All it takes to do that is a sudden and sharp rise of the voltage of the rods in the centre at exactly the right moment. It would take little more than a pickup coil around the resonating coil and some circuitry to do that, much like you would normally drive the coil from the other side.
But the basic principle for getting free energy is to avoid killing the dipole. As I explain in my article, it is possible to manipulate the electric field for free, so if you can find a way to couple the driving circuit to the circuit that you want to drive by means of only the electric field, you can use the energy from the electric field for free. And that basically means that you don't want to have any charge carriers being exchanged between the driving circuit and the load circuit. And since no charge can flow trough a capacitor, you can do that in principle using a capacitor.

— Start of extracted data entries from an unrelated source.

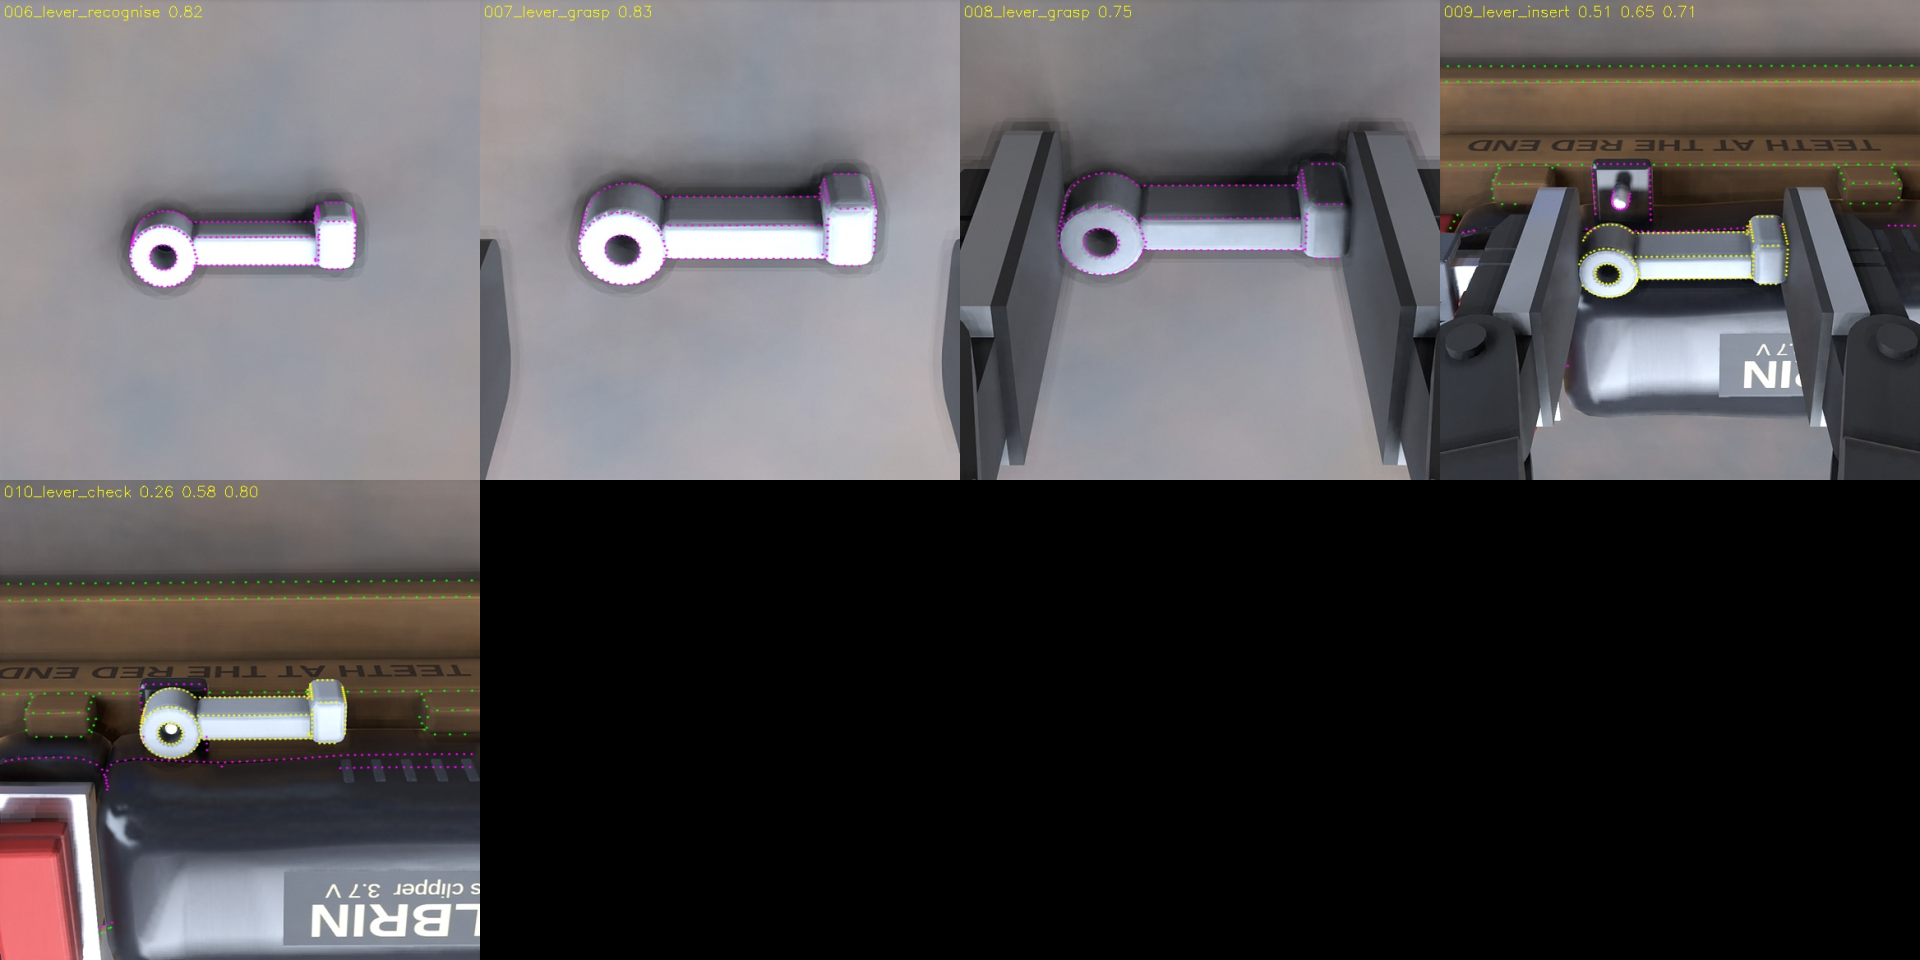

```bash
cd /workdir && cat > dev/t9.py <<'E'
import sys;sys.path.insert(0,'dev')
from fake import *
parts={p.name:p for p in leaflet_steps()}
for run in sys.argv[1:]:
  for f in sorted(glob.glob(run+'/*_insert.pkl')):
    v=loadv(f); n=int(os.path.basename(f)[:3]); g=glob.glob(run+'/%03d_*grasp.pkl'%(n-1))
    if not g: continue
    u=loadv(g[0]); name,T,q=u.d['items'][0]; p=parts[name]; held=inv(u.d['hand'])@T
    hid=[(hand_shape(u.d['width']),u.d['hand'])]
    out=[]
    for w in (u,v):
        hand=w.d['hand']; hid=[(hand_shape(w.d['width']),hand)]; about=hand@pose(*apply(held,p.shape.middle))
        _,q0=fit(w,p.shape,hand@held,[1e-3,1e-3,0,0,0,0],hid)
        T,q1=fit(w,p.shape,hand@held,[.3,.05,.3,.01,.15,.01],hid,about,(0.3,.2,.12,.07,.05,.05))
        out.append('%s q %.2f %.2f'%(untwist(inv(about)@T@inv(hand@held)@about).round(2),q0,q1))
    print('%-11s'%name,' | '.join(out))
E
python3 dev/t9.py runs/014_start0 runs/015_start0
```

Adding one and one together, it should be possible to drive a (almost) "half open" coil into resonance by driving it from the side where there is high voltage, but no current, by a simple (small) capacitor that should not be an electrolytic capacitor, and feed that with sharp pulses, since these are easily transmitted trough a capacitor. A Bedini kind of coil driving circuit should deliver you just the kind of driving signal you need: a spike, with a sharp rise at the front.
However, at the other side of the coil, there is zero voltage, but high current. In other words: at the other side of the coil we need to have charge carriers available. That is why we have to connect that end of the coil to earth. Plenty of charge carriers there!
And then suddenly it also becomes clear why Tesla's single wire transmission is so interesting. Because if you have the primaries of multiple transformers resonating at their natural resonance frequency, all it takes to extract free energy from the electric field is to connect the "cold" side of these resonators (there where no current flows) to one another....
So, I'm going to experiment with this when I have some time. See the attached schematic. Feel free to do with this whatever you want.